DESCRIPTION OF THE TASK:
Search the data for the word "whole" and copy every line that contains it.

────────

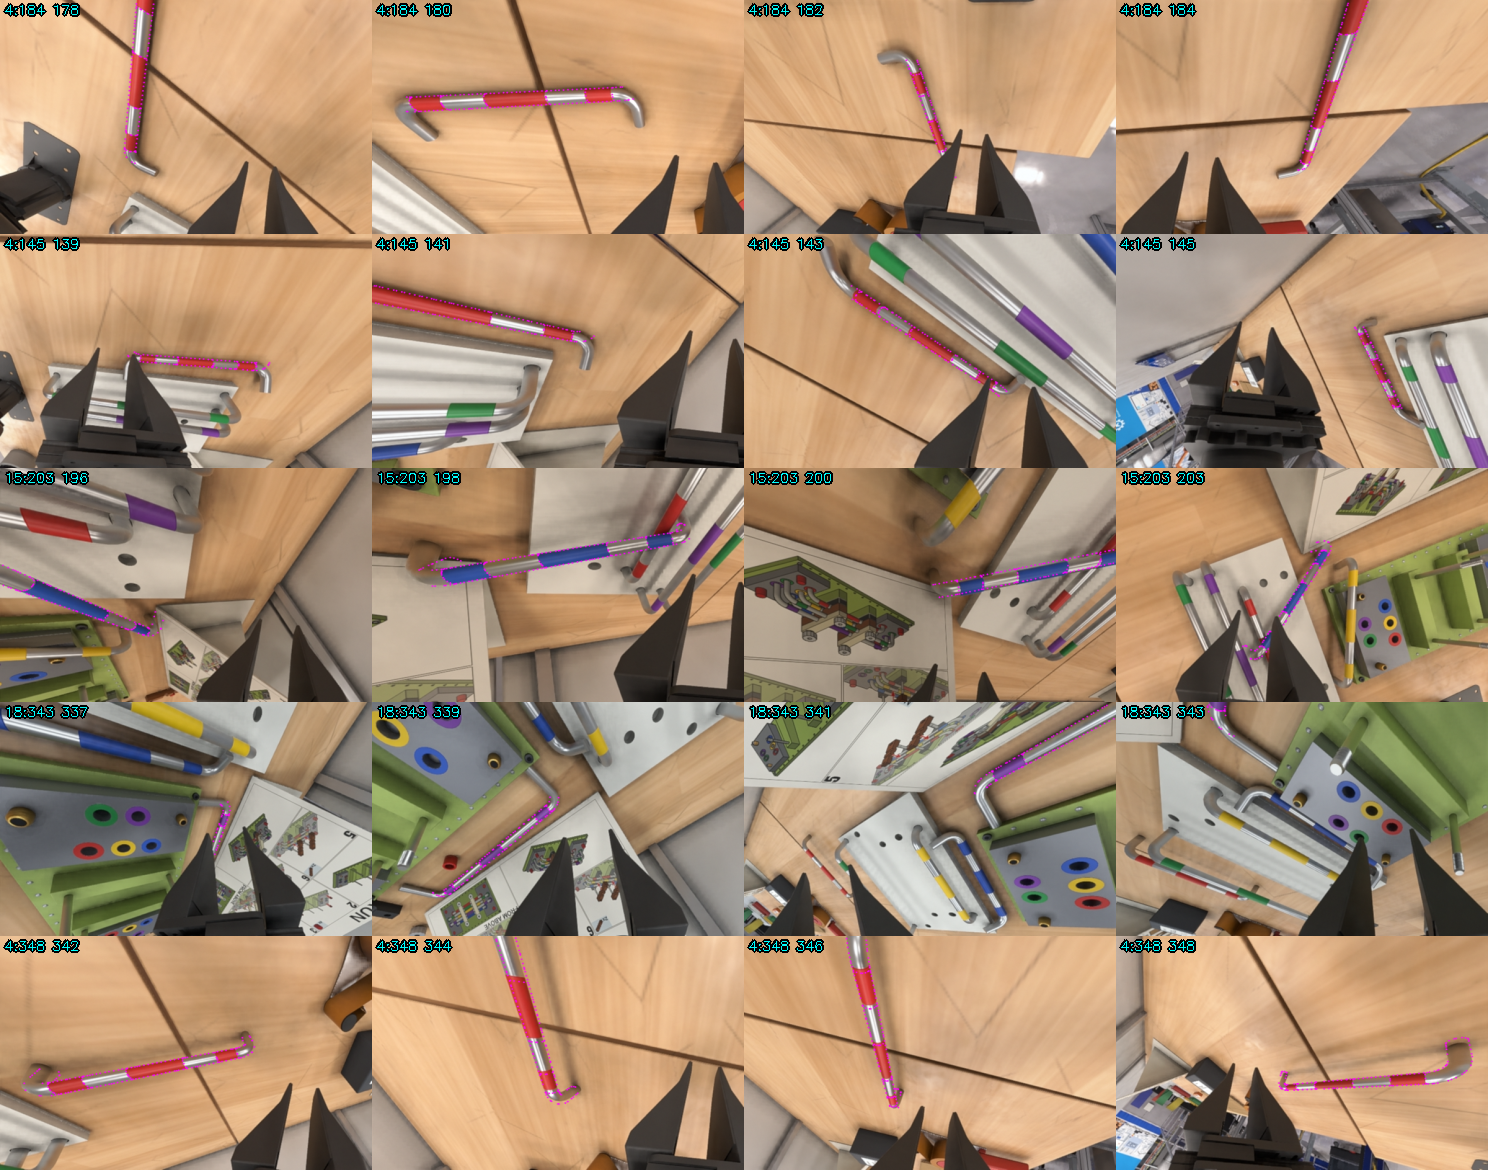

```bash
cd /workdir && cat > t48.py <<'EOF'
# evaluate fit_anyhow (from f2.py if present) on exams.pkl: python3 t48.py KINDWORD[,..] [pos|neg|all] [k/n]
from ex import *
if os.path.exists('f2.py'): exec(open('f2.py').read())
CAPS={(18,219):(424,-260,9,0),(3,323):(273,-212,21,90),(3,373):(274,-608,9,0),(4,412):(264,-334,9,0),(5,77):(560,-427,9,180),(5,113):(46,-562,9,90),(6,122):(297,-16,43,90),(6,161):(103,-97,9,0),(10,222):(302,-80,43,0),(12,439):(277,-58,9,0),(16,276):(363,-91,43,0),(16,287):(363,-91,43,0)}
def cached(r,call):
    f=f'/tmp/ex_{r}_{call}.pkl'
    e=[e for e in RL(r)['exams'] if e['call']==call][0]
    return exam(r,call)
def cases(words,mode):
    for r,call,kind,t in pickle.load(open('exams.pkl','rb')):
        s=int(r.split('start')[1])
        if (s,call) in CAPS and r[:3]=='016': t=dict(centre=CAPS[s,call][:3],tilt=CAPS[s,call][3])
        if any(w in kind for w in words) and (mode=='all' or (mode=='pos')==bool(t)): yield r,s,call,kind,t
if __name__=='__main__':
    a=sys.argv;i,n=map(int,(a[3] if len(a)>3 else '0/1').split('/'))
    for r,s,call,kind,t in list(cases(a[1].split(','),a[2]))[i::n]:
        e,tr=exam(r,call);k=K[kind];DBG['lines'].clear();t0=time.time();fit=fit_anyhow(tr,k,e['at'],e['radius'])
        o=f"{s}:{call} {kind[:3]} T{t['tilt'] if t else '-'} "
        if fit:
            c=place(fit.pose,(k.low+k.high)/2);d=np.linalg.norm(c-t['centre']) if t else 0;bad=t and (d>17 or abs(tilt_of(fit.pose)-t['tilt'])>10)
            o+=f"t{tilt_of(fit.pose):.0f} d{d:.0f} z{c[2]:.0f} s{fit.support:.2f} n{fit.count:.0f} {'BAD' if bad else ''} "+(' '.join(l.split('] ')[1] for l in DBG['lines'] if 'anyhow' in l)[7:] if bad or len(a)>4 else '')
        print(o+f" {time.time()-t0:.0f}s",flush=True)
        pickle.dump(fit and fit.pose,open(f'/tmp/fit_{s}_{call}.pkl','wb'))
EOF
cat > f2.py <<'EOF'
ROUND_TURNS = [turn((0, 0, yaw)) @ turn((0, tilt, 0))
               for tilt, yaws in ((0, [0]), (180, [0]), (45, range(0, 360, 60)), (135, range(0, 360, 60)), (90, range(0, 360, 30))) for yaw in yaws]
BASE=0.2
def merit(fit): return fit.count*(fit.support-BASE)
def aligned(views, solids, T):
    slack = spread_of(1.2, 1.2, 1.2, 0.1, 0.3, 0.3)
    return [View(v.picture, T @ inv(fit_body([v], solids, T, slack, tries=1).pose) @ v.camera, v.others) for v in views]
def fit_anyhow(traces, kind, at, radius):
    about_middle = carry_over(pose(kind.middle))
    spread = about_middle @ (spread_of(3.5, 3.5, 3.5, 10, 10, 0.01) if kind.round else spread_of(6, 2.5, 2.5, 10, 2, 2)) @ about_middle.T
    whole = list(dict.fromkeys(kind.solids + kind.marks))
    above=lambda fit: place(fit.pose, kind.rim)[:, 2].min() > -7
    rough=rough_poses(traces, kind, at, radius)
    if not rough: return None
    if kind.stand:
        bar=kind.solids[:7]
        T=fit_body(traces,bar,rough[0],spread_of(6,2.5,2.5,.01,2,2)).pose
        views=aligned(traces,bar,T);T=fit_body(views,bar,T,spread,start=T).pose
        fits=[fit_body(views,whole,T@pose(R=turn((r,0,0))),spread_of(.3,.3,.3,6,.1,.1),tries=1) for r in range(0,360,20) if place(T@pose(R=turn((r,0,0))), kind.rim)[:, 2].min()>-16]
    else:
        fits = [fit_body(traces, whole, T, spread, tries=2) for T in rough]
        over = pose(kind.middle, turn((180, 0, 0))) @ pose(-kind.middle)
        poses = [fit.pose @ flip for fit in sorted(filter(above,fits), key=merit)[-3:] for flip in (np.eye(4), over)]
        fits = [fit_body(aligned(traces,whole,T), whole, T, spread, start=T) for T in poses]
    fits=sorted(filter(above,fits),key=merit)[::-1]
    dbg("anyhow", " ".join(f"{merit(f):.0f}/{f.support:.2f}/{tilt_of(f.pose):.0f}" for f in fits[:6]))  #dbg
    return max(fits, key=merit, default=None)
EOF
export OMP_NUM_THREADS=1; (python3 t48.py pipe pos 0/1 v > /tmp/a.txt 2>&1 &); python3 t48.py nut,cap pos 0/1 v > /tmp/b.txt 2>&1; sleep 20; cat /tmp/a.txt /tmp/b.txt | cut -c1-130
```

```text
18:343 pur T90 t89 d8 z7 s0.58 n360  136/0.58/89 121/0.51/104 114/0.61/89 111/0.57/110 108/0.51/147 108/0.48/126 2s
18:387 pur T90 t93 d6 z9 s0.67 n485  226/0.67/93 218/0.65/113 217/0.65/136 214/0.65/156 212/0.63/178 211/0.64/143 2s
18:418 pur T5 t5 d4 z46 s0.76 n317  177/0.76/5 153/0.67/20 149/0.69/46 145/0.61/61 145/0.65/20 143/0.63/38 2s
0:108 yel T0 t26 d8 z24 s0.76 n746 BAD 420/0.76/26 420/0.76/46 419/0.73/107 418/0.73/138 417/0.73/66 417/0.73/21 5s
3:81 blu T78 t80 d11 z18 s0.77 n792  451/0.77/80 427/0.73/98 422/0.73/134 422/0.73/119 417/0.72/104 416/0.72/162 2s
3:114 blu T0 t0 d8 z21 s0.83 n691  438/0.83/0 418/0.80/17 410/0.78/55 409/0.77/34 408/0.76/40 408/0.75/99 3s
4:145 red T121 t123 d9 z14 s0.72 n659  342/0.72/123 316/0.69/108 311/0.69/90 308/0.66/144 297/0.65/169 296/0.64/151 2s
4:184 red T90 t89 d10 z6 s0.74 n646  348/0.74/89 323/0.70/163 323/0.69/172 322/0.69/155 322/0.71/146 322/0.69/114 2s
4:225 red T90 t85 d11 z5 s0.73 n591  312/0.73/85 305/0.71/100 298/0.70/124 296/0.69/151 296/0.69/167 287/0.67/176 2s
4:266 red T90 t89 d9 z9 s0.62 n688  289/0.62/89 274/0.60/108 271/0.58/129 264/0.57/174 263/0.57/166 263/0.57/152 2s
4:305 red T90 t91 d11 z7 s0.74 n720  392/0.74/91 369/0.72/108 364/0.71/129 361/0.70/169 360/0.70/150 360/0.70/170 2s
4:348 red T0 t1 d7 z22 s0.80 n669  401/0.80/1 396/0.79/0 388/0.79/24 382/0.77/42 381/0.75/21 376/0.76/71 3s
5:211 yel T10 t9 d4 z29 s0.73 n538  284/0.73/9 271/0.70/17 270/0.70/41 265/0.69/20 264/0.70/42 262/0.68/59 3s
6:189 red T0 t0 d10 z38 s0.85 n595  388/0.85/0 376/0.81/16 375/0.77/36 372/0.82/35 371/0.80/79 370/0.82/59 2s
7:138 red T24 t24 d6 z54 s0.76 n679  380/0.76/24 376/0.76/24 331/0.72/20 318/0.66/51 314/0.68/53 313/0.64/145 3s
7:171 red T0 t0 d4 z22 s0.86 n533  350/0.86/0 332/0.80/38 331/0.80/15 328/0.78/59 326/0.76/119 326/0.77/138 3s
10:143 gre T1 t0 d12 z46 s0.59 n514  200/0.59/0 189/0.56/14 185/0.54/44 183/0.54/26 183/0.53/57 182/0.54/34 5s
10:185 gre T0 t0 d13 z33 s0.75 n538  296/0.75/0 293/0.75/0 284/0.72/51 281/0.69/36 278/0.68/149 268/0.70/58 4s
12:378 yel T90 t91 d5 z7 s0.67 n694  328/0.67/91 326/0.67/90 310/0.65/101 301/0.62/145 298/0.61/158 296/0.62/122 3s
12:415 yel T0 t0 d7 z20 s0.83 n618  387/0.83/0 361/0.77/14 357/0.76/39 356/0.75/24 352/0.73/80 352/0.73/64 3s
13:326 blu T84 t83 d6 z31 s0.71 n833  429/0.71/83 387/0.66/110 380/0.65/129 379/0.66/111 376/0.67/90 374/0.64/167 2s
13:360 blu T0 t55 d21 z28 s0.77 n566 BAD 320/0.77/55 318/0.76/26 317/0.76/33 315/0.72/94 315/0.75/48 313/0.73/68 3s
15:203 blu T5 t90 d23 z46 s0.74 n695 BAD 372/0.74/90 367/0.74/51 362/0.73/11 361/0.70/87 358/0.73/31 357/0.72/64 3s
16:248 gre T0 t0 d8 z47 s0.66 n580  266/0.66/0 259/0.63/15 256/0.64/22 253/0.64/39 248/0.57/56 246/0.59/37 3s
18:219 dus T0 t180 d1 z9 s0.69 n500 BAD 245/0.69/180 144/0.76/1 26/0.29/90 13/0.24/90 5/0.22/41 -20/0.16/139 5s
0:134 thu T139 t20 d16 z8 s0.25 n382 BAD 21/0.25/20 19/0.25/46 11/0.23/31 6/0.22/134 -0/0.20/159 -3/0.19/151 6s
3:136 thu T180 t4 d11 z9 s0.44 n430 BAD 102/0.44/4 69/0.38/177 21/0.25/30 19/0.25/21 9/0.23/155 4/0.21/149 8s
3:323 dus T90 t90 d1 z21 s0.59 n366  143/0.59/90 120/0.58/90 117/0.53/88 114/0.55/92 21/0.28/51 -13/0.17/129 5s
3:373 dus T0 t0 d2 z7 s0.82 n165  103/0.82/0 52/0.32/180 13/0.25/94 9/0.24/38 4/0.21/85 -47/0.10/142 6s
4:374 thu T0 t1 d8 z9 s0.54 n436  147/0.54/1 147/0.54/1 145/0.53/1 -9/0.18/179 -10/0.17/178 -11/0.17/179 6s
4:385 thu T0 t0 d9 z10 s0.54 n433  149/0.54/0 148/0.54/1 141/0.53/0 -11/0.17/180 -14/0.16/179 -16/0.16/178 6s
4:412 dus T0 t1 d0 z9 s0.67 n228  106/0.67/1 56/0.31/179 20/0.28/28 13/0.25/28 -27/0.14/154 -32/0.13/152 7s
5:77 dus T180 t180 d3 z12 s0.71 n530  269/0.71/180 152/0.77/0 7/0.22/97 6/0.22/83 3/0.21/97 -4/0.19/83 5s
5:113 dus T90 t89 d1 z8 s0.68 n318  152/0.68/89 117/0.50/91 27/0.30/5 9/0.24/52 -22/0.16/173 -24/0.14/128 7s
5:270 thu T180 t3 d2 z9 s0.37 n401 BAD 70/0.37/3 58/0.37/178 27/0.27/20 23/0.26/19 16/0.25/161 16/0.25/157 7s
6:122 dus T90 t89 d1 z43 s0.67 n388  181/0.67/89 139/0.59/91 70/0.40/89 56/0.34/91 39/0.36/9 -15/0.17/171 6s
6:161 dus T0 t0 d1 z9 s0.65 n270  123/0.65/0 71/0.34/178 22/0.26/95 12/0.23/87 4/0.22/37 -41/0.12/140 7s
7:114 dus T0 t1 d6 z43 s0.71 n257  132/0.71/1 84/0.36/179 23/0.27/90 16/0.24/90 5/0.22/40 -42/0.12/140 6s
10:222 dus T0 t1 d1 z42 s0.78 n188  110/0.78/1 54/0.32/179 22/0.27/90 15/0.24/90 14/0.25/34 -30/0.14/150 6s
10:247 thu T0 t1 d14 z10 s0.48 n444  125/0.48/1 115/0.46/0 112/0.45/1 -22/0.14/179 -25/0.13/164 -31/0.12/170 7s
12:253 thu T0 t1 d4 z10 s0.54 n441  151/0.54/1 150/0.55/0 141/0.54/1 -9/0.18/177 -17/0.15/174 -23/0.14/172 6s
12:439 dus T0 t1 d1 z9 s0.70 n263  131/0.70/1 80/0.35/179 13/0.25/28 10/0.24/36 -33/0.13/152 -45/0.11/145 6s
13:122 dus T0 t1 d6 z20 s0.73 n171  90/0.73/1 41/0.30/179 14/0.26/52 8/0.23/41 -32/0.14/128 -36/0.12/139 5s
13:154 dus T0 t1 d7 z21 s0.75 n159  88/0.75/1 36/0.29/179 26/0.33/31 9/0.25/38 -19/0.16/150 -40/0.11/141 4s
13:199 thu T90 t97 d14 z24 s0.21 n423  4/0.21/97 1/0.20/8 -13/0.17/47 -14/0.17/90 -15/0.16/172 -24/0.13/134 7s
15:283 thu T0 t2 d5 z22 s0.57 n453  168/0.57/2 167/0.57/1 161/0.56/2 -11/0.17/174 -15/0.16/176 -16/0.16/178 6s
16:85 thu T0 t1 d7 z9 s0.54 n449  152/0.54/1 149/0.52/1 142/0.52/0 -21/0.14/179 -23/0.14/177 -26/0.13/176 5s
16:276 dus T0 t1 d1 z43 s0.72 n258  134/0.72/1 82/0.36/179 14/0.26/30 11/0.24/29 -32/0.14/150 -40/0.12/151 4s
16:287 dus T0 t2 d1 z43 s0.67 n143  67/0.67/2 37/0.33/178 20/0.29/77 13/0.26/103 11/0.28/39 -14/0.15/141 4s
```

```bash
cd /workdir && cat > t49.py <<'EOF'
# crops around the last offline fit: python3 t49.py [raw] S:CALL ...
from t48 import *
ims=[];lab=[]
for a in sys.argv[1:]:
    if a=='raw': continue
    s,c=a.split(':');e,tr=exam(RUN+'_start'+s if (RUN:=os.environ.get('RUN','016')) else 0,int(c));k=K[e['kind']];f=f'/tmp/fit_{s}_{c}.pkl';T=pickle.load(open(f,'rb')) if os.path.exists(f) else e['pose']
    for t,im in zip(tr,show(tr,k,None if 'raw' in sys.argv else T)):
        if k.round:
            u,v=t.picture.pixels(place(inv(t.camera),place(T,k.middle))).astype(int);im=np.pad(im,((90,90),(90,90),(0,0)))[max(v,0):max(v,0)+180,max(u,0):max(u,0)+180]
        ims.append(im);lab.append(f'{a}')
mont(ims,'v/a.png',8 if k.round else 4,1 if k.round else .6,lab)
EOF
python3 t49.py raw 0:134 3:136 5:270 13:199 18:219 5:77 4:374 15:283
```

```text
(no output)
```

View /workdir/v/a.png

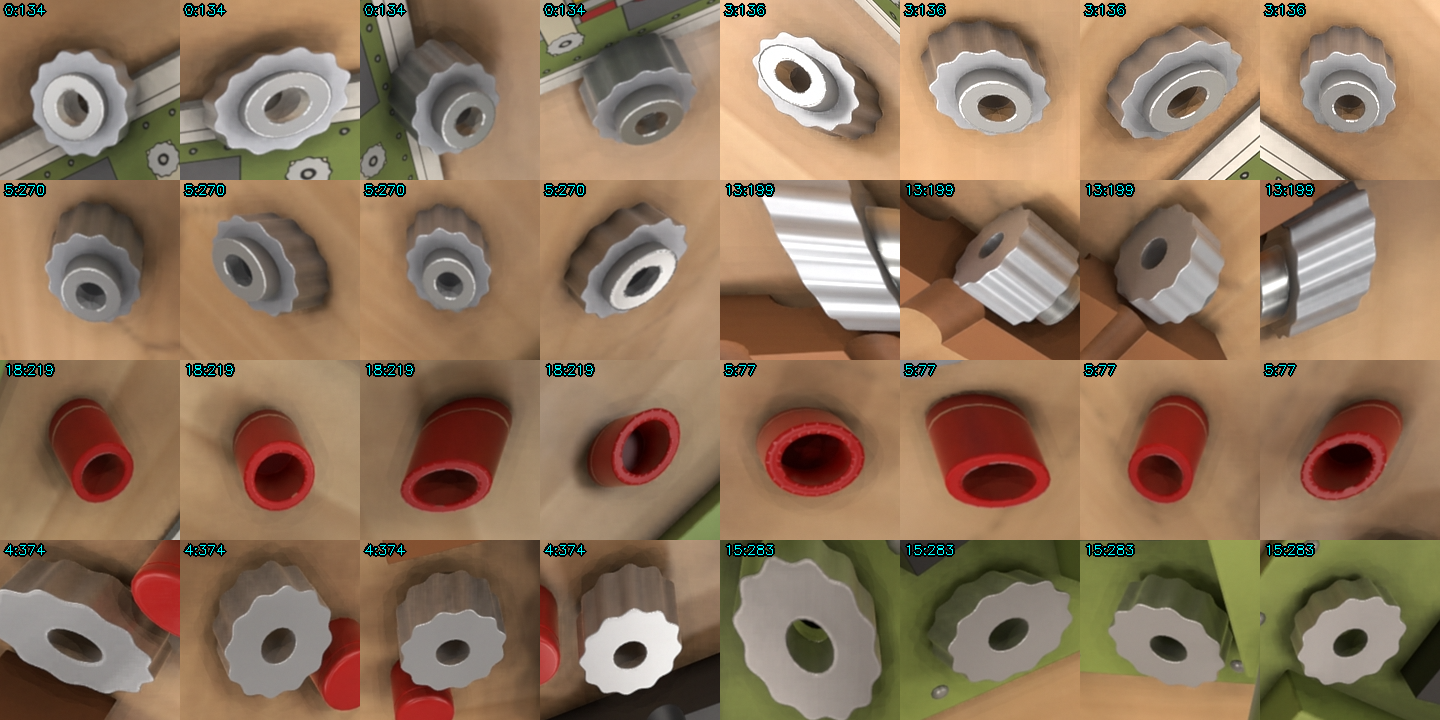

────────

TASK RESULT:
    whole = list(dict.fromkeys(kind.solids + kind.marks))
        fits=[fit_body(views,whole,T@pose(R=turn((r,0,0))),spread_of(.3,.3,.3,6,.1,.1),tries=1) for r in range(0,360,20) if place(T@pose(R=turn((r,0,0))), kind.rim)[:, 2].min()>-16]
        fits = [fit_body(traces, whole, T, spread, tries=2) for T in rough]
        fits = [fit_body(aligned(traces,whole,T), whole, T, spread, start=T) for T in poses]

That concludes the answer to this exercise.